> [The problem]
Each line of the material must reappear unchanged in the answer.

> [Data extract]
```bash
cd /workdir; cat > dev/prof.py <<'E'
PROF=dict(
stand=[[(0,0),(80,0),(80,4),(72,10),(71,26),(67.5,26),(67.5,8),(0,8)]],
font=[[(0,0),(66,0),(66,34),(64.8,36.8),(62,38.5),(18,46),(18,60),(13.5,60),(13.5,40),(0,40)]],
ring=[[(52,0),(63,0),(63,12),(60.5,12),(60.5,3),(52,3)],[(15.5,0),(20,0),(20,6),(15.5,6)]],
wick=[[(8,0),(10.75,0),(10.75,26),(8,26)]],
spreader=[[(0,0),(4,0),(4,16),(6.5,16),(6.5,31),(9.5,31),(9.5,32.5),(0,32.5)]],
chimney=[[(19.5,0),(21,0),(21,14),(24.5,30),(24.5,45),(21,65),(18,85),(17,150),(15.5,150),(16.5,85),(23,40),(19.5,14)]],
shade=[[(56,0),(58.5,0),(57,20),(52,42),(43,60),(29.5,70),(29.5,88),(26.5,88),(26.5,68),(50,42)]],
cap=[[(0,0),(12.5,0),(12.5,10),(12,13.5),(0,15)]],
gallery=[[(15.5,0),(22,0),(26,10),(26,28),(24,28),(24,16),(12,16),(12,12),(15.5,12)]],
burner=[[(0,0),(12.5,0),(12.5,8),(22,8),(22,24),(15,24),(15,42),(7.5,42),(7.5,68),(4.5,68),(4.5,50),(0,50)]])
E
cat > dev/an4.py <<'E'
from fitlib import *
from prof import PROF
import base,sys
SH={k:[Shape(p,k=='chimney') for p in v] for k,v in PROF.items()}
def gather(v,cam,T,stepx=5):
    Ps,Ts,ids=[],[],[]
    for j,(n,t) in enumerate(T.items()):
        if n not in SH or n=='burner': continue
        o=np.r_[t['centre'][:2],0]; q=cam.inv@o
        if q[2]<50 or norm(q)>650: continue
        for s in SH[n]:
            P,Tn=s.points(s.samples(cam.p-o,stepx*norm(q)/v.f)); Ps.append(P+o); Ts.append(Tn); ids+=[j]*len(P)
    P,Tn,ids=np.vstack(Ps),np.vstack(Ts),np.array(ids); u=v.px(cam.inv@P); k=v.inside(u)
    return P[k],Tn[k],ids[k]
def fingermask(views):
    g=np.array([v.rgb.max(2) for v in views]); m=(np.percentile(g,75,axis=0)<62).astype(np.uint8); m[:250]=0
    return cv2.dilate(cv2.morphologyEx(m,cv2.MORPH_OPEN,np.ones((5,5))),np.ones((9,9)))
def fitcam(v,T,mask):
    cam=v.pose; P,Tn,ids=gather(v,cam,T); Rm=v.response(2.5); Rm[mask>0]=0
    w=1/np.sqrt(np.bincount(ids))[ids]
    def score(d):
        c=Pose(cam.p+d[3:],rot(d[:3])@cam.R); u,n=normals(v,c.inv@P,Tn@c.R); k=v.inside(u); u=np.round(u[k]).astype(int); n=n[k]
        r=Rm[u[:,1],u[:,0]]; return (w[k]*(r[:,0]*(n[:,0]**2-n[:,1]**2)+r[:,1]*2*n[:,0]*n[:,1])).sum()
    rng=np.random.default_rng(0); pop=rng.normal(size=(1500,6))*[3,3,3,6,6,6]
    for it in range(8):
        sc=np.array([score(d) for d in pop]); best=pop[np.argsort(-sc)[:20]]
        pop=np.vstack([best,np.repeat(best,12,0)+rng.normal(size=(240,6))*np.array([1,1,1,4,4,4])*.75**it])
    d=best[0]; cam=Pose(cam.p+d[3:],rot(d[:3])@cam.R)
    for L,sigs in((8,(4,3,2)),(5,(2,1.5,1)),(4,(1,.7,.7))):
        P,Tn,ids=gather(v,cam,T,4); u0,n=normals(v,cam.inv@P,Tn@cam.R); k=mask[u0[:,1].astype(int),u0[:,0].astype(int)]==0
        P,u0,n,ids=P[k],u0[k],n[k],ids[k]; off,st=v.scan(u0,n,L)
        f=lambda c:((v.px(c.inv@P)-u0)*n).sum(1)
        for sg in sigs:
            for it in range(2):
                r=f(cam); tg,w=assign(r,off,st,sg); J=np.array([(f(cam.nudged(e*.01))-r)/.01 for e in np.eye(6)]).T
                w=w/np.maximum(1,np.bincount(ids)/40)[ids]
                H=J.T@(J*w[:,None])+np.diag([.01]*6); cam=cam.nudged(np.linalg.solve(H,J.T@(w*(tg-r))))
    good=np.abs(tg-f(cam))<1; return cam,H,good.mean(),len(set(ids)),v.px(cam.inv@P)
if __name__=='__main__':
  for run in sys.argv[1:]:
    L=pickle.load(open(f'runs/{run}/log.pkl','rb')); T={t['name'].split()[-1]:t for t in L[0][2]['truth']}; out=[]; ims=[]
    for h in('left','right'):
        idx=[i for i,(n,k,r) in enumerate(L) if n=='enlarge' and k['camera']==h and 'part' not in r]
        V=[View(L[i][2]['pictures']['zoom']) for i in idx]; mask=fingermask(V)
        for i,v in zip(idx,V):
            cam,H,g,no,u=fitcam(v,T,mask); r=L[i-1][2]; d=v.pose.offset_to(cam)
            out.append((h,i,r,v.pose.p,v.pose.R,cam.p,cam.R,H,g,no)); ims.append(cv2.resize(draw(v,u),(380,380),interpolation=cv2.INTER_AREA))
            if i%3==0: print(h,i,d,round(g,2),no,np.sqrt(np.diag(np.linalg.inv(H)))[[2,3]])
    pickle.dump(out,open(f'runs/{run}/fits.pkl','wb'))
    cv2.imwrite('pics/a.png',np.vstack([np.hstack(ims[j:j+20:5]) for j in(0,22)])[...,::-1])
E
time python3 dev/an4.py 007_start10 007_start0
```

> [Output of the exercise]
```bash
cd /workdir; cat > dev/prof.py <<'E'
PROF=dict(
stand=[[(0,0),(80,0),(80,4),(72,10),(71,26),(67.5,26),(67.5,8),(0,8)]],
font=[[(0,0),(66,0),(66,34),(64.8,36.8),(62,38.5),(18,46),(18,60),(13.5,60),(13.5,40),(0,40)]],
ring=[[(52,0),(63,0),(63,12),(60.5,12),(60.5,3),(52,3)],[(15.5,0),(20,0),(20,6),(15.5,6)]],
wick=[[(8,0),(10.75,0),(10.75,26),(8,26)]],
spreader=[[(0,0),(4,0),(4,16),(6.5,16),(6.5,31),(9.5,31),(9.5,32.5),(0,32.5)]],
chimney=[[(19.5,0),(21,0),(21,14),(24.5,30),(24.5,45),(21,65),(18,85),(17,150),(15.5,150),(16.5,85),(23,40),(19.5,14)]],
shade=[[(56,0),(58.5,0),(57,20),(52,42),(43,60),(29.5,70),(29.5,88),(26.5,88),(26.5,68),(50,42)]],
cap=[[(0,0),(12.5,0),(12.5,10),(12,13.5),(0,15)]],
gallery=[[(15.5,0),(22,0),(26,10),(26,28),(24,28),(24,16),(12,16),(12,12),(15.5,12)]],
burner=[[(0,0),(12.5,0),(12.5,8),(22,8),(22,24),(15,24),(15,42),(7.5,42),(7.5,68),(4.5,68),(4.5,50),(0,50)]])
E
cat > dev/an4.py <<'E'
from fitlib import *
from prof import PROF
import base,sys
SH={k:[Shape(p,k=='chimney') for p in v] for k,v in PROF.items()}
def gather(v,cam,T,stepx=5):
    Ps,Ts,ids=[],[],[]
    for j,(n,t) in enumerate(T.items()):
        if n not in SH or n=='burner': continue
        o=np.r_[t['centre'][:2],0]; q=cam.inv@o
        if q[2]<50 or norm(q)>650: continue
        for s in SH[n]:
            P,Tn=s.points(s.samples(cam.p-o,stepx*norm(q)/v.f)); Ps.append(P+o); Ts.append(Tn); ids+=[j]*len(P)
    P,Tn,ids=np.vstack(Ps),np.vstack(Ts),np.array(ids); u=v.px(cam.inv@P); k=v.inside(u)
    return P[k],Tn[k],ids[k]
def fingermask(views):
    g=np.array([v.rgb.max(2) for v in views]); m=(np.percentile(g,75,axis=0)<62).astype(np.uint8); m[:250]=0
    return cv2.dilate(cv2.morphologyEx(m,cv2.MORPH_OPEN,np.ones((5,5))),np.ones((9,9)))
def fitcam(v,T,mask):
    cam=v.pose; P,Tn,ids=gather(v,cam,T); Rm=v.response(2.5); Rm[mask>0]=0
    w=1/np.sqrt(np.bincount(ids))[ids]
    def score(d):
        c=Pose(cam.p+d[3:],rot(d[:3])@cam.R); u,n=normals(v,c.inv@P,Tn@c.R); k=v.inside(u); u=np.round(u[k]).astype(int); n=n[k]
        r=Rm[u[:,1],u[:,0]]; return (w[k]*(r[:,0]*(n[:,0]**2-n[:,1]**2)+r[:,1]*2*n[:,0]*n[:,1])).sum()
    rng=np.random.default_rng(0); pop=rng.normal(size=(1500,6))*[3,3,3,6,6,6]
    for it in range(8):
        sc=np.array([score(d) for d in pop]); best=pop[np.argsort(-sc)[:20]]
        pop=np.vstack([best,np.repeat(best,12,0)+rng.normal(size=(240,6))*np.array([1,1,1,4,4,4])*.75**it])
    d=best[0]; cam=Pose(cam.p+d[3:],rot(d[:3])@cam.R)
    for L,sigs in((8,(4,3,2)),(5,(2,1.5,1)),(4,(1,.7,.7))):
        P,Tn,ids=gather(v,cam,T,4); u0,n=normals(v,cam.inv@P,Tn@cam.R); k=mask[u0[:,1].astype(int),u0[:,0].astype(int)]==0
        P,u0,n,ids=P[k],u0[k],n[k],ids[k]; off,st=v.scan(u0,n,L)
        f=lambda c:((v.px(c.inv@P)-u0)*n).sum(1)
        for sg in sigs:
            for it in range(2):
                r=f(cam); tg,w=assign(r,off,st,sg); J=np.array([(f(cam.nudged(e*.01))-r)/.01 for e in np.eye(6)]).T
                w=w/np.maximum(1,np.bincount(ids)/40)[ids]
                H=J.T@(J*w[:,None])+np.diag([.01]*6); cam=cam.nudged(np.linalg.solve(H,J.T@(w*(tg-r))))
    good=np.abs(tg-f(cam))<1; return cam,H,good.mean(),len(set(ids)),v.px(cam.inv@P)
if __name__=='__main__':
  for run in sys.argv[1:]:
    L=pickle.load(open(f'runs/{run}/log.pkl','rb')); T={t['name'].split()[-1]:t for t in L[0][2]['truth']}; out=[]; ims=[]
    for h in('left','right'):
        idx=[i for i,(n,k,r) in enumerate(L) if n=='enlarge' and k['camera']==h and 'part' not in r]
        V=[View(L[i][2]['pictures']['zoom']) for i in idx]; mask=fingermask(V)
        for i,v in zip(idx,V):
            cam,H,g,no,u=fitcam(v,T,mask); r=L[i-1][2]; d=v.pose.offset_to(cam)
            out.append((h,i,r,v.pose.p,v.pose.R,cam.p,cam.R,H,g,no)); ims.append(cv2.resize(draw(v,u),(380,380),interpolation=cv2.INTER_AREA))
            if i%3==0: print(h,i,d,round(g,2),no,np.sqrt(np.diag(np.linalg.inv(H)))[[2,3]])
    pickle.dump(out,open(f'runs/{run}/fits.pkl','wb'))
    cv2.imwrite('pics/a.png',np.vstack([np.hstack(ims[j:j+20:5]) for j in(0,22)])[...,::-1])
E
time python3 dev/an4.py 007_start10 007_start0
```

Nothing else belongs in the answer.